I am venturing to write you a line with regard to the follow-up Conference on your proposals at Colombo for economic aid to South East Asia.
I was most interested in your proposals and delighted that you had taken the initiative. From the newspaper reports, however, I was a little apprehensive that in framing them you had not been kept fully posted as to what is happening in the realm of the United Nations and its Specialised Agencies as a follow-up to President Truman's Point IV in his Inaugural Address.2 Subsequently I have discovered that the press reports gave a somewhat false impression and that you had these International activities more in your mind than I had imagined from them. I feel, however, that with your many preoccupations you may not have got the whole position as clearly in your mind as it is desirable that you should have.
Following on President Truman's pronouncement, in which he stressed the desirability of action being on an International rather than a bilateral basis, the Economic and Social Council of the United Nations took for it somewhat expeditious action. The representatives of all the Specialised Agencies were brought together and as a result of their deliberations a quite good paper on the whole situation was prepared. The individual Specialised Agencies also got busy and prepared detailed proposals which were submitted to a meeting of the Economic and Social Council. At this meeting the Economic and Social Council approved the proposals and agreed to a percentage allocation of any funds that might be forthcoming, the percentage of the organisation with which I am primarily concerned—the Food and Agricultural Organisation—being the highest.
Since the allocation was made, the F.A.O. has got on with the job and will have to submit a report to the meeting of the Council, at which as the independent Chairman I will preside, in May next. I am enclosing herewith a copy of the draft report which the organisation is now preparing for the Council.3 I think you will find this interesting as it sets out some of the problems and difficulties that have to be faced. I would ask you to treat this draft report as confidential. Australia, as a member of the Council, will be receiving the report prior to the meeting in May but as it may be somewhat revised before the final draft is reached you must treat what I am sending as only tentative.
I am also venturing to inflict upon you some observations I made in the House of Lords last week.4 I regret to have to admit that I am not very attentive to my Parliamentary duties and it was only on the day that the Motion with regard to the Colombo Conference was to be discussed that I discovered it was on the notice paper. As I had a fairly full day I had to make my observations on the basis of what is described as 'off the cuff'. Consequently they are somewhat scrappy but they at least give an idea of the preoccupations that are in my mind.
What I feel is that your follow-up meeting in Australia can be quite invaluable if at it you can get agreement between the British nations as to the lines which technical assistance should follow. If you can get such agreement and all the Governments concerned would pursue the matter actively at the meetings of the Economic and Social Council of the United Nations and of the Specialised Agencies, there is a possibility that we really may get somewhere. I am doing all I can with the U.K. Government to stress the importance of this question of economic assistance to South East Asia, particularly with the two new Ministers in key positions—Gordon-Walker at Commonwealth Relations and Maurice Webb5 at the Ministry of Food.

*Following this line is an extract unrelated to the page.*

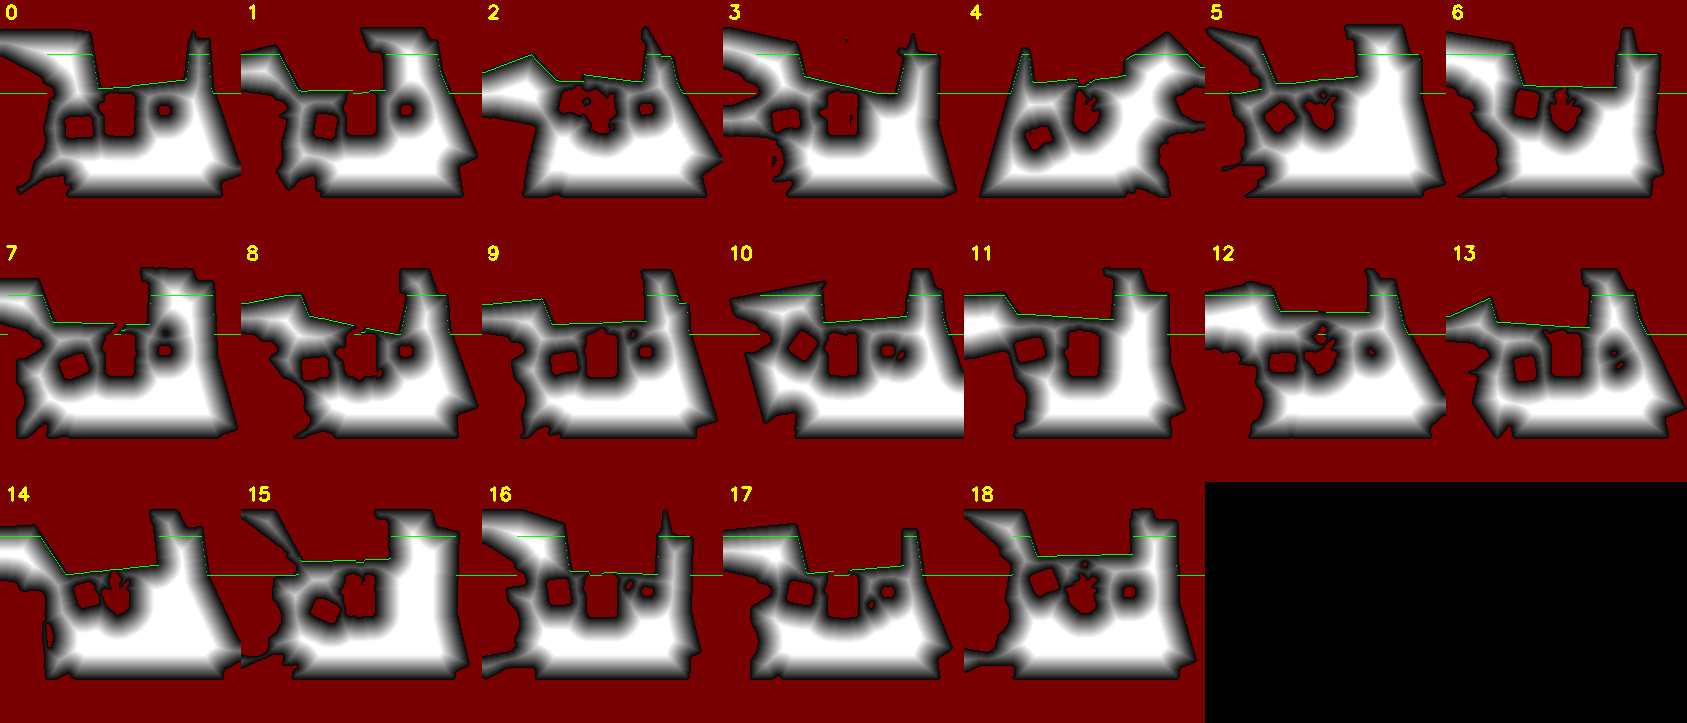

As I said in my observations in the House of Lords, the fundamental to getting anywhere is that law, order and security should be established. Britain, even so far as British Possessions is concerned, cannot do this alone. Britain, the Commonwealth and the U.S.A. united could effectively deal with the problem. I believe Australia can give a great lead towards bringing this about and I hope she will afford it.
I am sending a copy of this letter and the enclosures to the Prime Minister and Dick Casey. It is anything but satisfactory to deal with these important matters by correspondence and I very much hope in the not too distant future we will have an opportunity of discussing them personally.
With kind regards and all good wishes to you in your difficult job.6
TRANSCRIPT FROM THE HOUSE OF LORDS, 30 MARCH 1950
It is true that we had no particular affection for that system of government, any more than the noble Lord had; but that has never been a reason for not recognising other Governments. I can well remember—as no doubt the noble Viscount, Lord Samuel, can—the cries that were raised a long time ago about the recognition of the Sultan of Turkey. We recognised the Sultan of Turkey and we had dealings with him. We did not like it, but we did it. And we have had dealings, as people who recognise realities, with Governments in Moscow and other places. It is not the colour of the Government concerned which is in question; it is entirely a matter of considering British interests. So far as Canada is concerned, she did not us to with-hold recognition. We know that Canada wishes to delay recognition for good reasons; but Canada never raised any objection at Colombo to our action, and she quite appreciated that we had acted as we did for the purpose of safeguarding British interests.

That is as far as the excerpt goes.